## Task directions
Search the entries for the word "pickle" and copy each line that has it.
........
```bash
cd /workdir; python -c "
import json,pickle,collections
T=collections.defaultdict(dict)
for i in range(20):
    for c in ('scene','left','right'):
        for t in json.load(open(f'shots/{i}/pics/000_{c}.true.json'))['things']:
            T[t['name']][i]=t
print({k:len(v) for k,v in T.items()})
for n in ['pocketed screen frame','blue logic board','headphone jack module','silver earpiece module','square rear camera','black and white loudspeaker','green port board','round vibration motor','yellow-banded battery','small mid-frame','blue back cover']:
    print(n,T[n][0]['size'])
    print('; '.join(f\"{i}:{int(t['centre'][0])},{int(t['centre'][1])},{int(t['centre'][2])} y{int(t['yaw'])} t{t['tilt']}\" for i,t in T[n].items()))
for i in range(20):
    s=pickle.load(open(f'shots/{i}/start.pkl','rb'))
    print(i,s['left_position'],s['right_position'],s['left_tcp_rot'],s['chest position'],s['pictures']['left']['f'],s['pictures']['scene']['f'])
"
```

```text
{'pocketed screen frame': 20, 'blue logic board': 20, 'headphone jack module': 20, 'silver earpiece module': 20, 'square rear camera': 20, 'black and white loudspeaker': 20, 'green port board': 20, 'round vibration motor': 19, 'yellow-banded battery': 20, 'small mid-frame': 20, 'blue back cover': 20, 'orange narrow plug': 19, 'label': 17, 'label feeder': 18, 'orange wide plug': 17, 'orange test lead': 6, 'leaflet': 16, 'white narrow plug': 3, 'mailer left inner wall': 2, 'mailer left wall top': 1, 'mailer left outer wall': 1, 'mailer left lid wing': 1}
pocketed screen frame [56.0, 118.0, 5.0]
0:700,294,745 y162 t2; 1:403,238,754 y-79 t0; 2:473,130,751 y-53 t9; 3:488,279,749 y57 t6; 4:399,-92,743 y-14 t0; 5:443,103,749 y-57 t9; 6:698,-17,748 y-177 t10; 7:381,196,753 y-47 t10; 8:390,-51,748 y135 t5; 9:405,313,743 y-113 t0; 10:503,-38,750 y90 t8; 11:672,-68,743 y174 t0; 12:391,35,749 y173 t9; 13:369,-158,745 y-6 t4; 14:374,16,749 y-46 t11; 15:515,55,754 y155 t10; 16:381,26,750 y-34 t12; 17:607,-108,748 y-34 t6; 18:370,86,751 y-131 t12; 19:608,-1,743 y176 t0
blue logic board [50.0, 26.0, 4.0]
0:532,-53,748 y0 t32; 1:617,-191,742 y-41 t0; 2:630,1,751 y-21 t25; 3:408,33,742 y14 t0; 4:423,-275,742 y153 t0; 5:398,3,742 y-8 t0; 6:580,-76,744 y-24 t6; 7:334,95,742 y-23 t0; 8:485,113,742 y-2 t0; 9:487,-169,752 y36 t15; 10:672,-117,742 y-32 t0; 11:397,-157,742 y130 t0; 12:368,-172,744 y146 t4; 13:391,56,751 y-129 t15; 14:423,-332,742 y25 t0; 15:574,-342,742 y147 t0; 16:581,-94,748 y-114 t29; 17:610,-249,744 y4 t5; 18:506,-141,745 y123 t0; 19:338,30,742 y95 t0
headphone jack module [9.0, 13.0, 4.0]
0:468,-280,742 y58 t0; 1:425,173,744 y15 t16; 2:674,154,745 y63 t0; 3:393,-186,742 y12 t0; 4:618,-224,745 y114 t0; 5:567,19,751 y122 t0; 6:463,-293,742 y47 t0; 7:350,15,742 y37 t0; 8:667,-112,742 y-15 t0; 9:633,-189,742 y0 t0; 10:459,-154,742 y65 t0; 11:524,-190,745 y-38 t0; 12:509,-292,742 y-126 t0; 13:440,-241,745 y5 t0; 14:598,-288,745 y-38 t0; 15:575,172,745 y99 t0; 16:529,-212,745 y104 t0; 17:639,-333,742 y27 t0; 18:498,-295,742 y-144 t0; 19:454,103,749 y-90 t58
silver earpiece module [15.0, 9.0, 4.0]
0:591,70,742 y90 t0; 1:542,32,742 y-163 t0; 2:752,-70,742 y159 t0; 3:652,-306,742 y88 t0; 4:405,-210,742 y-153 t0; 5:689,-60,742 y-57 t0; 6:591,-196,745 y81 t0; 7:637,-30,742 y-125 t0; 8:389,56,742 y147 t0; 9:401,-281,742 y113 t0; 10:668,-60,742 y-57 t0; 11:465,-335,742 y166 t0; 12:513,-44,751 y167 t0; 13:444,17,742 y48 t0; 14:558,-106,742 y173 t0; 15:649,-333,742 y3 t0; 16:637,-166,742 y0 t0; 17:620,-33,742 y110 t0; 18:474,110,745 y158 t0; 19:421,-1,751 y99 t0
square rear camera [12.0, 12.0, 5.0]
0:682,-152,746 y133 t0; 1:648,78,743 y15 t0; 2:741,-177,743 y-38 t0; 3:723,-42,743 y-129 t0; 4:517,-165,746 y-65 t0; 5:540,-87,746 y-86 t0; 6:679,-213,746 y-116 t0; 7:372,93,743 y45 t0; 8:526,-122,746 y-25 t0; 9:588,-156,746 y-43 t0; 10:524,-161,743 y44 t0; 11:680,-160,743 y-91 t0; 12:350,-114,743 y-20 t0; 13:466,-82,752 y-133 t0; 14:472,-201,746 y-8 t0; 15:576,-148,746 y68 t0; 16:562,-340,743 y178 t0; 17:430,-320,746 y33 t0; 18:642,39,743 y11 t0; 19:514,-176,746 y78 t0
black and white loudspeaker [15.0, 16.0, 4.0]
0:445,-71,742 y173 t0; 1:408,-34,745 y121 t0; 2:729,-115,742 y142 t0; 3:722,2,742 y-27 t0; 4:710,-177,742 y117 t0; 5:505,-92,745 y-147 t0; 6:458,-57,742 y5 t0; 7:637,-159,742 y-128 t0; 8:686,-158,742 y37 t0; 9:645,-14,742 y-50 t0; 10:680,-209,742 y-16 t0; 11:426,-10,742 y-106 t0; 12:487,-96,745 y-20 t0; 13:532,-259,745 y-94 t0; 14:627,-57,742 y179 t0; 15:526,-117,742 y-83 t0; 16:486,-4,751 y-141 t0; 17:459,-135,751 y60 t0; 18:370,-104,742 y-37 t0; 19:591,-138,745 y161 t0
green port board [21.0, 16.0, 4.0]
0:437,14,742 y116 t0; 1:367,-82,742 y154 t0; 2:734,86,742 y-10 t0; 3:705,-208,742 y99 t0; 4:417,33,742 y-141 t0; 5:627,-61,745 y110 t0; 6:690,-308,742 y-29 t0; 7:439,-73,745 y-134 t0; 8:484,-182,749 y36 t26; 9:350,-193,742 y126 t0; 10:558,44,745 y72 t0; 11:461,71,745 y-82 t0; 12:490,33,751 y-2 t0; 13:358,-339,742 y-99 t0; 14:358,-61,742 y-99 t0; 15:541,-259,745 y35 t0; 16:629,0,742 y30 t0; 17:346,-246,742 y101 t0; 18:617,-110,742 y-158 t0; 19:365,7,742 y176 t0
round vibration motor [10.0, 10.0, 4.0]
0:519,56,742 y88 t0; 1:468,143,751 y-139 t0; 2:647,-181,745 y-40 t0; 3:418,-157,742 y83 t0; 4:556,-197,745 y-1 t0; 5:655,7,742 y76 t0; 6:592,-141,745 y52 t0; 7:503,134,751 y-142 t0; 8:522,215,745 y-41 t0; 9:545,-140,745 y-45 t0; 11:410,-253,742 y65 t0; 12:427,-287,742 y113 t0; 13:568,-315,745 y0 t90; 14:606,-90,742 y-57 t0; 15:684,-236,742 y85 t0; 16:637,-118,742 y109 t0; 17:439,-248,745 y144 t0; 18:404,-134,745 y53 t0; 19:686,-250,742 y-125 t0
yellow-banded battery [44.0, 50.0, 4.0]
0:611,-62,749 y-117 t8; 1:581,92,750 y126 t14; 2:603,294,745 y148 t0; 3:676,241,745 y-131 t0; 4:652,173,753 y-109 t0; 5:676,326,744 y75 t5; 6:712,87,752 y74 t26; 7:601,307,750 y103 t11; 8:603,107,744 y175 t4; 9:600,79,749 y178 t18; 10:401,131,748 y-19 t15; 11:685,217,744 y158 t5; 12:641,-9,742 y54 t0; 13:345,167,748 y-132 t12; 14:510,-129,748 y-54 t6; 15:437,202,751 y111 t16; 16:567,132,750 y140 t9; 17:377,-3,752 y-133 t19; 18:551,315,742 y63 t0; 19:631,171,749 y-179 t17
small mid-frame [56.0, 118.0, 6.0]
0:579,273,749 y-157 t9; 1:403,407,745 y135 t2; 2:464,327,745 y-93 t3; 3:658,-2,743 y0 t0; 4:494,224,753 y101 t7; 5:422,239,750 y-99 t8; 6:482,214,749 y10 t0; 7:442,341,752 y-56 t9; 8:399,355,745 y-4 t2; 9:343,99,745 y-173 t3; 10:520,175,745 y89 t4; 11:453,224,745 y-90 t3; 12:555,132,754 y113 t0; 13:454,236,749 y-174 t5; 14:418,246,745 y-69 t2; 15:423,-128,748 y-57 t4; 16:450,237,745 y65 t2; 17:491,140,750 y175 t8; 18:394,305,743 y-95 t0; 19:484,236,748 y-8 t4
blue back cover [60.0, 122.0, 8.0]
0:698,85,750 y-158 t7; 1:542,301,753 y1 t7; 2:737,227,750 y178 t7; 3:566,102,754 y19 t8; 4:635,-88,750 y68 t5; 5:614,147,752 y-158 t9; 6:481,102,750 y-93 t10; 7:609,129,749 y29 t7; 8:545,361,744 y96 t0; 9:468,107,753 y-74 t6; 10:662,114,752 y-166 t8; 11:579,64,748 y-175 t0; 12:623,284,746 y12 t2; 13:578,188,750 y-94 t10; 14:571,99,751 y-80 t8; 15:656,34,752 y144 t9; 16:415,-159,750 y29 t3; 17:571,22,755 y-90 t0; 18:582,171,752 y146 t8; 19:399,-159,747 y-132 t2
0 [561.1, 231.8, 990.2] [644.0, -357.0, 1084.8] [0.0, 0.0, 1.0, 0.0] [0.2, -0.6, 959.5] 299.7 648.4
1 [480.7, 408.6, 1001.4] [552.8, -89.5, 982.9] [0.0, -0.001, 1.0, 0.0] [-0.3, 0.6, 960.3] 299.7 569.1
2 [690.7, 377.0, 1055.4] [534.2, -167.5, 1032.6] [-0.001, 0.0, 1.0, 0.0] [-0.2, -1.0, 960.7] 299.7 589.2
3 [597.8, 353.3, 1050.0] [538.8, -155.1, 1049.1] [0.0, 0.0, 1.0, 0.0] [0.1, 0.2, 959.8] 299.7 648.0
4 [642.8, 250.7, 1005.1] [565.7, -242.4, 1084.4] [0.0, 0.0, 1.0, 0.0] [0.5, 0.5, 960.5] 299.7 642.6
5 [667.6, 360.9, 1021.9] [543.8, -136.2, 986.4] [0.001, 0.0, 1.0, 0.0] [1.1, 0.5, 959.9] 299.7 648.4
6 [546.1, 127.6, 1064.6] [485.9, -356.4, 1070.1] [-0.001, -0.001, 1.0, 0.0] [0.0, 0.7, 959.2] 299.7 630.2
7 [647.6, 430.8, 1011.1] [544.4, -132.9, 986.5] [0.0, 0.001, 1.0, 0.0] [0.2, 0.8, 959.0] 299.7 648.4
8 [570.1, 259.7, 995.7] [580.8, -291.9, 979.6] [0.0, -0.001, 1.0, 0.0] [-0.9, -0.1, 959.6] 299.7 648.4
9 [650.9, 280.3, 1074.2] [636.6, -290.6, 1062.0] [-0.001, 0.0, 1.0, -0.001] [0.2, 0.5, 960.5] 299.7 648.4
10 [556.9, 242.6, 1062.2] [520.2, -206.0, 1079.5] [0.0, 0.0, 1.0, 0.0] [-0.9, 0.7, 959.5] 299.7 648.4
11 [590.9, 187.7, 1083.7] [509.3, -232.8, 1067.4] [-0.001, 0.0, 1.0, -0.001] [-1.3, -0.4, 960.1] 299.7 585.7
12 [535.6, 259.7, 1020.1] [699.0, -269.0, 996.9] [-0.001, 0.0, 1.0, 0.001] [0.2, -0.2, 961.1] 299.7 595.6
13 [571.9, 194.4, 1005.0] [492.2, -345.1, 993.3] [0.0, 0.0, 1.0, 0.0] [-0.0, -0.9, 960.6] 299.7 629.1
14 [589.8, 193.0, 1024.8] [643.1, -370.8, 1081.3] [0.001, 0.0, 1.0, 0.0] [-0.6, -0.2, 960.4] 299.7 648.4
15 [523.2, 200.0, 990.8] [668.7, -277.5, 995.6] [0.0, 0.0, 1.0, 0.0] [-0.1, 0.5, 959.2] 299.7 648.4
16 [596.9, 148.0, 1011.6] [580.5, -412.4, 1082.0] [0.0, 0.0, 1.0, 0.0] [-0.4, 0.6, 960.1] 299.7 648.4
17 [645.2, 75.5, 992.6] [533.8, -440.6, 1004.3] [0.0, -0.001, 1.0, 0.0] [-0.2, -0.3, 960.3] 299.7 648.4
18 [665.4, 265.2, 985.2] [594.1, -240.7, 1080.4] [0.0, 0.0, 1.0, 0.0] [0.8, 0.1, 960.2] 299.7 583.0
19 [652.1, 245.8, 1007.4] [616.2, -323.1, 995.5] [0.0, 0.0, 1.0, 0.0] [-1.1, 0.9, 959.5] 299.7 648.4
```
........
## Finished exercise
import json,pickle,collections
    s=pickle.load(open(f'shots/{i}/start.pkl','rb'))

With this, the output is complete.